Blanshan’s PixelMath Star Reduction
The following is a comparison of methods one and two of Bill Blanshan’s Star Reduction techniques; compare these two results to the first and note the significant differences.
Method 1
This is called the transfer method of reducing stars. The method reduces the exposure of the star image and merges that with the starless image to generate the final result. This is a comparison of the before and after zoomed-in 3-D plots:
You’ll find that the larger stars do indeed become smaller at their base and they do not lose intensity. The effect is most noticeable on the smallest stars which get reduced a lot; some barely rise above the noise threshold (left side of the 3-D plot). While this effect reduces the stars overall, it does so with the loss of the smallest stars, and depending on how you plan to present your image, this effect could be significant.
Method 2
This method is referred to as the halo method because it reduces the stars’ halo. Swipe over the 3-D plot t view the differences:
The process reduces the stars’ bases while preserving intensity for the brightest stars. The smaller stars also get reduced and change in color and this effect could be significant, depending on how you intend to present your image.
Comparing Results
Based on these results, it’s clear that method #3 is the best overall choice. This technique does a great job of preserving the smallest stars in your image while also reducing the size of the larger stars, which helps your image maintain its level of detail. It’s worth noting that the differences between the different methods can be quite significant, particularly if you plan to present your image in a large format or at full resolution. Overall, method #3 is the best option for preserving the finer details in your astrophotography image.

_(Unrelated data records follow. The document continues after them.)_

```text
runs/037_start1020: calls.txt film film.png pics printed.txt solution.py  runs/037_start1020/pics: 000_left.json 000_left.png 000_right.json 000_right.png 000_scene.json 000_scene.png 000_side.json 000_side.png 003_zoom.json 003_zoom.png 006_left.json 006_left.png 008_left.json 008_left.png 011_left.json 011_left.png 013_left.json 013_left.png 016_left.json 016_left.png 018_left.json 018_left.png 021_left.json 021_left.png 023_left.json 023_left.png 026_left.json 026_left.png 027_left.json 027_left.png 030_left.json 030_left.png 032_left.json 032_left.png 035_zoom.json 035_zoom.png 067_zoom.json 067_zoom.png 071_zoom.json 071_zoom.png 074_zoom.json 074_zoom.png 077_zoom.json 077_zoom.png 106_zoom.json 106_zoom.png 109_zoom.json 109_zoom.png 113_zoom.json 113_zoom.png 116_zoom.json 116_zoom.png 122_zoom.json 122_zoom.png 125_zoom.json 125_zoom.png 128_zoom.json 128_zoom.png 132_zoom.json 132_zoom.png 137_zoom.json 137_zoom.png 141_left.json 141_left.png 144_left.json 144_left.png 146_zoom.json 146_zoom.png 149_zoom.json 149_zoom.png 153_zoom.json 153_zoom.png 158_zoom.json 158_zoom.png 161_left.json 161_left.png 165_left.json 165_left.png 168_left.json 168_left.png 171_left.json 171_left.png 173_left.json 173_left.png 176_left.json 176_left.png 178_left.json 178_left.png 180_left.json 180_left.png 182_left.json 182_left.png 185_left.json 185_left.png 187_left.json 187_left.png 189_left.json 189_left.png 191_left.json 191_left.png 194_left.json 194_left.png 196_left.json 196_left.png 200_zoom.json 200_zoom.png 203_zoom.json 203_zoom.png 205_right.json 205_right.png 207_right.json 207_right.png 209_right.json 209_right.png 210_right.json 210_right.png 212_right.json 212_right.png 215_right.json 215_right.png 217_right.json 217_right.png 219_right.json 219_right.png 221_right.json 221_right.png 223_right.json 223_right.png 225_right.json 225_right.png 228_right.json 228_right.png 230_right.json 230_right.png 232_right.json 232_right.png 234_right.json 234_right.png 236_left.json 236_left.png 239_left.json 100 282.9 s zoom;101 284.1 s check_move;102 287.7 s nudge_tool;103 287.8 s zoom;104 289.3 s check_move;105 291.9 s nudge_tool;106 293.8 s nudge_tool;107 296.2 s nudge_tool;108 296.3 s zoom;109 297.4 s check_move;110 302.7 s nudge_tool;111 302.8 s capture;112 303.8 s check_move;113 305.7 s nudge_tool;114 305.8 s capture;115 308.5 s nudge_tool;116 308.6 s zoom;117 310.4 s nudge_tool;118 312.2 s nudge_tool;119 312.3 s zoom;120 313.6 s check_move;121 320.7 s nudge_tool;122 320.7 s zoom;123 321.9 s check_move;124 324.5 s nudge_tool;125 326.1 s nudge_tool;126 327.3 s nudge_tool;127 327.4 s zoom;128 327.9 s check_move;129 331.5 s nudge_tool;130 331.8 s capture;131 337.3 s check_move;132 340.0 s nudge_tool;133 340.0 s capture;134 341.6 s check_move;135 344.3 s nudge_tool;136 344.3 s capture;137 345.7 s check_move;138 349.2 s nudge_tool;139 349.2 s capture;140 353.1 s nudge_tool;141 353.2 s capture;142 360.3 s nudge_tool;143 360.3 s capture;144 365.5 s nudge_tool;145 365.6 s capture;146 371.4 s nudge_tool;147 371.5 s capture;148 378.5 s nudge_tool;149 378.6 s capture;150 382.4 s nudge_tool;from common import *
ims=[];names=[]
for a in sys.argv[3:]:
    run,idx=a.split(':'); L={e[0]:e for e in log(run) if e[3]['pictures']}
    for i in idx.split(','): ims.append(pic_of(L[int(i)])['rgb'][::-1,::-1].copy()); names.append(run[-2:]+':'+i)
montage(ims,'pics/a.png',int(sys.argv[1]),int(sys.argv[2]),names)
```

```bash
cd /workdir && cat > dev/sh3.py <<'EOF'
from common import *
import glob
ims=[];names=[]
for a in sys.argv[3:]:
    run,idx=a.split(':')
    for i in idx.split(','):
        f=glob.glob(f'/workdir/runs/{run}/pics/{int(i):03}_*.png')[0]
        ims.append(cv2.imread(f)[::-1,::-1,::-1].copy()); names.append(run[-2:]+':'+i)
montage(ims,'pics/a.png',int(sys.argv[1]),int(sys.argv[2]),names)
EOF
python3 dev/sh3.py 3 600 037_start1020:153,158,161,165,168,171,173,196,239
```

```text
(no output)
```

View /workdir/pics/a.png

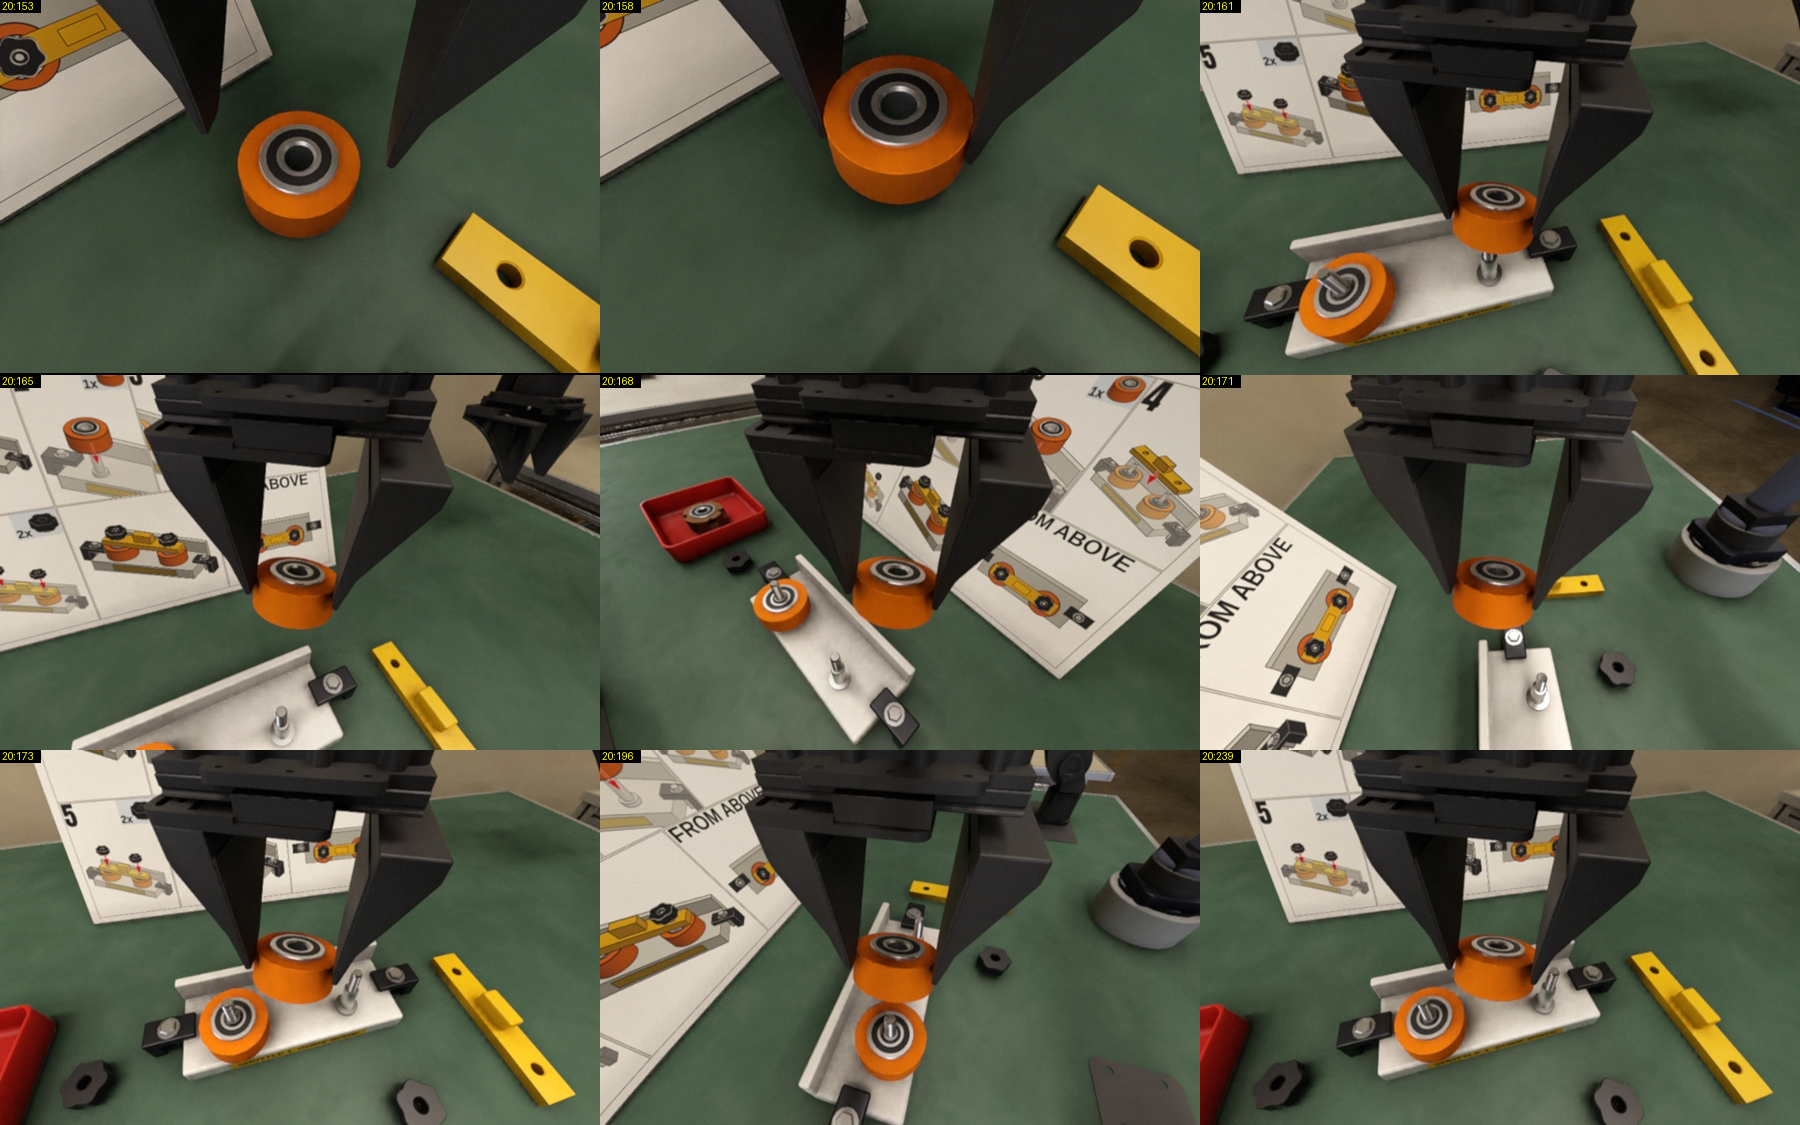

Acquiring Blanshan’s PixelMath Expressions
Blanshan made his PixelMath expressions into a set of process icons for you to download; you can download them from his YouTube channel, where there’s a link to his Google Drive, and I have made the file available at the link below:
Download Bill Blanshan’s PixelMath Expressions
Using the PixelMath Expressions
You’ll find four PixelMath expressions in the file that you downloaded:
- CloneForStarless
- Star Reduction Method 1
- Star Reduction Method 2
- Star Reduction Method 3
Use the following directions to use the expressions:
- Merge the process icons with those in PixInsight your workspace.
- Use StarNet, StarNet V2, StarXTerminator or another process to produce a starless version of your image. When you finish, you should have the original and starless images available on your PixInsight desktop.
- Drag the CloneForStarless PixelMath expression to your starless image (this just clones your image and names it ‘Starless’ and makes it easier to work with each of the three methods).
- Drag one of the Methods to your original image to execute it.
You can compare the effects of the different methods by cloning your original image and using each method on your images.
YouTube Video
You can learn about all of the details of the PixelMath expressions in the following YouTube video; however, note that I have covered the highlights in this article.
Conclusion
In this article, you learned about star reduction, and the effect it has on your overall image, you learned about Bill Blanshan’s PixelMath Expressions, learned how to acquire and use them, and learned which of the approaches is best for your images.